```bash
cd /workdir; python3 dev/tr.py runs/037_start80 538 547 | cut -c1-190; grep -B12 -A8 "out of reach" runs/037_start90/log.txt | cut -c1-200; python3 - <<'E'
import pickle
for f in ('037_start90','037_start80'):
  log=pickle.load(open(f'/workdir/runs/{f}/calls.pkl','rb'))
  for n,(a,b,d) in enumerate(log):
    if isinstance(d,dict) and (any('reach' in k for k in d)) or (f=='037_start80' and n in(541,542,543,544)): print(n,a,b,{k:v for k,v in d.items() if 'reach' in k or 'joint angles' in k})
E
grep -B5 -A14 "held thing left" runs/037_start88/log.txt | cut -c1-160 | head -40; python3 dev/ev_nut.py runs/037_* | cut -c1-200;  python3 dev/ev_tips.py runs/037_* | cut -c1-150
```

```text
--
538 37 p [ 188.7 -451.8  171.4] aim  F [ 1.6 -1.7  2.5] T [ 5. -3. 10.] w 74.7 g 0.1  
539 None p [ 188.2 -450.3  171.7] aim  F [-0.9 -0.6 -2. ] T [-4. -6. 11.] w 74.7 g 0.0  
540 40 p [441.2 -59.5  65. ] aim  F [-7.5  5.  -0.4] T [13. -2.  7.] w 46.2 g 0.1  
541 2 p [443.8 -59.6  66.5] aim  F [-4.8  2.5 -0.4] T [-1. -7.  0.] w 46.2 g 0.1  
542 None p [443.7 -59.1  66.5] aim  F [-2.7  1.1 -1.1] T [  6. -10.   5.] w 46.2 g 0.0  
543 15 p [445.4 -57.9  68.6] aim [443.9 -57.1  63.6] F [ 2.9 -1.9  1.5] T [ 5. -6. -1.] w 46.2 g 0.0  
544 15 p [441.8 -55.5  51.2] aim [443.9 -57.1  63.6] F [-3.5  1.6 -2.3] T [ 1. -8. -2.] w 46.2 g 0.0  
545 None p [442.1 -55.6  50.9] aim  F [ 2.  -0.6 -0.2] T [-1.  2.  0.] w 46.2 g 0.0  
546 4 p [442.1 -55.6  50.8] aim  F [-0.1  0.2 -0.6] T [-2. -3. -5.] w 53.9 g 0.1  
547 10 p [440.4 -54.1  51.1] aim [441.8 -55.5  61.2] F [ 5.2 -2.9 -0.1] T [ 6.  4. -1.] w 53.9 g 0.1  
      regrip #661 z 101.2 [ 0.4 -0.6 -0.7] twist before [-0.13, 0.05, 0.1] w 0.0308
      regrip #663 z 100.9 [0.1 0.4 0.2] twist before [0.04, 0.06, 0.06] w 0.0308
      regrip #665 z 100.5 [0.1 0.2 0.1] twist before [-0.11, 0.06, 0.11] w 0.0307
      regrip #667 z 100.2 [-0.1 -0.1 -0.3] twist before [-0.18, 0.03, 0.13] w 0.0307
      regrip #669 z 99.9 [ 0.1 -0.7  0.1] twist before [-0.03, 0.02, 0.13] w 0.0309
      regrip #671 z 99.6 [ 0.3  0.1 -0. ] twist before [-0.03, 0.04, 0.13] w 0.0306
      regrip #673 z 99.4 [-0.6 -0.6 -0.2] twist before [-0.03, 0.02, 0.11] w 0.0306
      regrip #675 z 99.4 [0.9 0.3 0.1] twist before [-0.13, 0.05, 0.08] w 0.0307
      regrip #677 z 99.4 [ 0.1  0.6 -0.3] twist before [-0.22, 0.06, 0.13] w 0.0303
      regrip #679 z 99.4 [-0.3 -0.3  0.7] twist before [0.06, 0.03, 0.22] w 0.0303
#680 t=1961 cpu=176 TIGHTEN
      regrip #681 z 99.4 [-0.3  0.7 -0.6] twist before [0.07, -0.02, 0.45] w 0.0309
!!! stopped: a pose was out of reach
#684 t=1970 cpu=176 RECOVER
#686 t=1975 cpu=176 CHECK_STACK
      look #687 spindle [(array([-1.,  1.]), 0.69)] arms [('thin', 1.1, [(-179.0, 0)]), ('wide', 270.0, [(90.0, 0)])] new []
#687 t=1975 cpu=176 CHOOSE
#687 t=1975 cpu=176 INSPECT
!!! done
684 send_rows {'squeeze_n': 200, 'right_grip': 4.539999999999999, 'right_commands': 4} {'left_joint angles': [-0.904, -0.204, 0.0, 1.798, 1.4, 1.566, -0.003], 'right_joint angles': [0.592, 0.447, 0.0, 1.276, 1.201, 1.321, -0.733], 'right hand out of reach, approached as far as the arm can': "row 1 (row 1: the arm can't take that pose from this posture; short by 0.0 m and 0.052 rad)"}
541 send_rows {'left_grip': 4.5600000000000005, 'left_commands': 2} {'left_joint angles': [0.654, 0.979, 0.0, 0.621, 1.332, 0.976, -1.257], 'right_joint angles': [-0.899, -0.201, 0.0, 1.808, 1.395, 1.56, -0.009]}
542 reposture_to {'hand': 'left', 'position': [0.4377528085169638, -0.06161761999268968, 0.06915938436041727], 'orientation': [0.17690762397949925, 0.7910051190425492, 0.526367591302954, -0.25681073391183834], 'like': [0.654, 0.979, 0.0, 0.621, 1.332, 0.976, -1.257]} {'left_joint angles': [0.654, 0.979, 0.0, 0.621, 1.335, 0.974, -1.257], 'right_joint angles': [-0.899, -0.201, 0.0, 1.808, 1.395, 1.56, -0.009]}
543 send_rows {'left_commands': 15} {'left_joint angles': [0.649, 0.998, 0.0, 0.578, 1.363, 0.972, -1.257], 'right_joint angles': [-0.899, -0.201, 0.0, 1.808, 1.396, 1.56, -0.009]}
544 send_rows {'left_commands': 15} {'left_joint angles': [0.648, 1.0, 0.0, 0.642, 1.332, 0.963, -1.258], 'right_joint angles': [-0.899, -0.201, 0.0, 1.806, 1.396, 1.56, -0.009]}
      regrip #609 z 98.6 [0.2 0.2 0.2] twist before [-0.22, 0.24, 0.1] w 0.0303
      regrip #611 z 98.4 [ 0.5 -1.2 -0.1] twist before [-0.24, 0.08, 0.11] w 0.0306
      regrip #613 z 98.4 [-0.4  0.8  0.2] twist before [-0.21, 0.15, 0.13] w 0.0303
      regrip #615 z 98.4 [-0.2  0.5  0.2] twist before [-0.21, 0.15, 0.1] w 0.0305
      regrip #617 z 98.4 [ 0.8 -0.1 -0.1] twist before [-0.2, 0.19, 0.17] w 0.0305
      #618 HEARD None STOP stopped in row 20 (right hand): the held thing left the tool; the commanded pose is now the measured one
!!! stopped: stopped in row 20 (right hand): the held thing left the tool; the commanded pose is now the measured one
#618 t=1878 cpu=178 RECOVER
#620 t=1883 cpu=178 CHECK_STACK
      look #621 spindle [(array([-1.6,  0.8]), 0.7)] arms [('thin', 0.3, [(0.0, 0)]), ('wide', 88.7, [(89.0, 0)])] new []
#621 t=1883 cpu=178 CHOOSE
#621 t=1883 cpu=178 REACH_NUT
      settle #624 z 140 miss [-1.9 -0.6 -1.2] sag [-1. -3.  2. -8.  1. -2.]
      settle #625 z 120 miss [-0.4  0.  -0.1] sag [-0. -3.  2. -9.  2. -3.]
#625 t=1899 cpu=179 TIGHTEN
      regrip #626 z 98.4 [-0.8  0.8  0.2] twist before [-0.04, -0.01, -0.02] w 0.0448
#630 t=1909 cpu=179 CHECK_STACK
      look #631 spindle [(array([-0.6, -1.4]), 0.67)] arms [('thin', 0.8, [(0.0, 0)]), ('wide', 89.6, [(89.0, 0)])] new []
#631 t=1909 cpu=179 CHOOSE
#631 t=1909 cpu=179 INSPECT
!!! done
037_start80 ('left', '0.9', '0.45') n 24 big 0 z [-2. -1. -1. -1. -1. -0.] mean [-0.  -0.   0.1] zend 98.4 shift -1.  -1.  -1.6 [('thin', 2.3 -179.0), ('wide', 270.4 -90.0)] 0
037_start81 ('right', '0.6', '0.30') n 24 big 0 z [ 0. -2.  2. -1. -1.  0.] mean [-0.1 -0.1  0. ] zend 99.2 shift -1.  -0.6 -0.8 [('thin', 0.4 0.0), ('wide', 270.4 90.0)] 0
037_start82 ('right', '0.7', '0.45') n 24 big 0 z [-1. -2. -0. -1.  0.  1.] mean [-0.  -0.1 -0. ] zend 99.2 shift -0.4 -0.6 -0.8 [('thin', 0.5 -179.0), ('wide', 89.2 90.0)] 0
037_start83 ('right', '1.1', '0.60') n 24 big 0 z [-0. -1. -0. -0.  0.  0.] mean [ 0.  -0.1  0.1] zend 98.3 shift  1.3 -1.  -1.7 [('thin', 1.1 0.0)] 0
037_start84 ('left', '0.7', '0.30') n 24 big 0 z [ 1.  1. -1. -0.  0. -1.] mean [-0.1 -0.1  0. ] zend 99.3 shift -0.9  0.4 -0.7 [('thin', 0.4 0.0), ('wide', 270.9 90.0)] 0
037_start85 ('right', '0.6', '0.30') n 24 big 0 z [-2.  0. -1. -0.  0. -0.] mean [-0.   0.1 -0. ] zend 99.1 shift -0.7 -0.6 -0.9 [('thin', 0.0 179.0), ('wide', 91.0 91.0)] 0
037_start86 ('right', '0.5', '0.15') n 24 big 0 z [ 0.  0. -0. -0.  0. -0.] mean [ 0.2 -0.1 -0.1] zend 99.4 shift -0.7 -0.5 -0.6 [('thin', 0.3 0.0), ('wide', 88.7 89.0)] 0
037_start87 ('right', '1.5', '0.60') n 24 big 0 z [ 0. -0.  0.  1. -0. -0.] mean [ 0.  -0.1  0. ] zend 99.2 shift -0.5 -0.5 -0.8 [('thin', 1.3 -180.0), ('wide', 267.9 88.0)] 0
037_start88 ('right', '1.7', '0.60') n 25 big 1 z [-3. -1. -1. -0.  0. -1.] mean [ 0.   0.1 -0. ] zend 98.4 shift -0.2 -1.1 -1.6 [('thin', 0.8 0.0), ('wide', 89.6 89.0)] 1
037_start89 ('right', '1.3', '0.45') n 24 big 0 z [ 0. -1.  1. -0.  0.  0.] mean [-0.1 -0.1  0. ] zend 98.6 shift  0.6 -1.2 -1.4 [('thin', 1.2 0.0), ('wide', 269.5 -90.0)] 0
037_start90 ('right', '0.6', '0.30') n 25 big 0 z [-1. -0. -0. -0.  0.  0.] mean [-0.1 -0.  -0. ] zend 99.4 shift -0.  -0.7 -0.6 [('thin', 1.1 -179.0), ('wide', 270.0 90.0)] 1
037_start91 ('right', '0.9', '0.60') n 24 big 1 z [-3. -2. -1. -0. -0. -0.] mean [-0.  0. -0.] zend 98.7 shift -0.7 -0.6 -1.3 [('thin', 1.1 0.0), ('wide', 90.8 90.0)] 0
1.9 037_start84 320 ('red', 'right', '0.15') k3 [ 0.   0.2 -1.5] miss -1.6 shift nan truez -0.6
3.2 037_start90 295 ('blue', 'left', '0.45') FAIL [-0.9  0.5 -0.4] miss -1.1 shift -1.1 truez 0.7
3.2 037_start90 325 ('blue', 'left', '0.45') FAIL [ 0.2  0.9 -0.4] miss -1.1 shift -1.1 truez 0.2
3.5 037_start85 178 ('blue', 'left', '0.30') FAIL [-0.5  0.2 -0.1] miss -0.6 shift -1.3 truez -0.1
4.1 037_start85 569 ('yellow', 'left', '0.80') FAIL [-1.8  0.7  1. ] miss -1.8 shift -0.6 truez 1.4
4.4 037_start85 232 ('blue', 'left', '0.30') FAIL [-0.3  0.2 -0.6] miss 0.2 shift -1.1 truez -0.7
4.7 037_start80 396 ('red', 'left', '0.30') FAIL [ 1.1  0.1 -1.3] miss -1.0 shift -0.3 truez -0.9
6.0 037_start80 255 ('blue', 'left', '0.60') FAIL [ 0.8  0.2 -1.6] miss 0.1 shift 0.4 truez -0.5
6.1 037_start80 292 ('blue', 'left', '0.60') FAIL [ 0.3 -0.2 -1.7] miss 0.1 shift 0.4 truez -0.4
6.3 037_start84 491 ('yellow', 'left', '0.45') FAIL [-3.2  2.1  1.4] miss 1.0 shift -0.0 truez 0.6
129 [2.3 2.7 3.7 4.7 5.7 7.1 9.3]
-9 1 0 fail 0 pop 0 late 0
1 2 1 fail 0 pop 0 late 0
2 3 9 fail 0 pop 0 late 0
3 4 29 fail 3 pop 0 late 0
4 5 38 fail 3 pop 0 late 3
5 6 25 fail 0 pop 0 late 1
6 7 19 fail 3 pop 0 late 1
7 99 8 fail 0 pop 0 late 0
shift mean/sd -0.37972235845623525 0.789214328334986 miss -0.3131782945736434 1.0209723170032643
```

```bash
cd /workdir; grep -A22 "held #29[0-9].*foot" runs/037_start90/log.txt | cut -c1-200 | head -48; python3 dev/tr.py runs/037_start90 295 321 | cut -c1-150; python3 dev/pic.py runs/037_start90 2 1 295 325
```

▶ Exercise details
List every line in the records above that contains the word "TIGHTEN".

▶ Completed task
#680 t=1961 cpu=176 TIGHTEN
#625 t=1899 cpu=179 TIGHTEN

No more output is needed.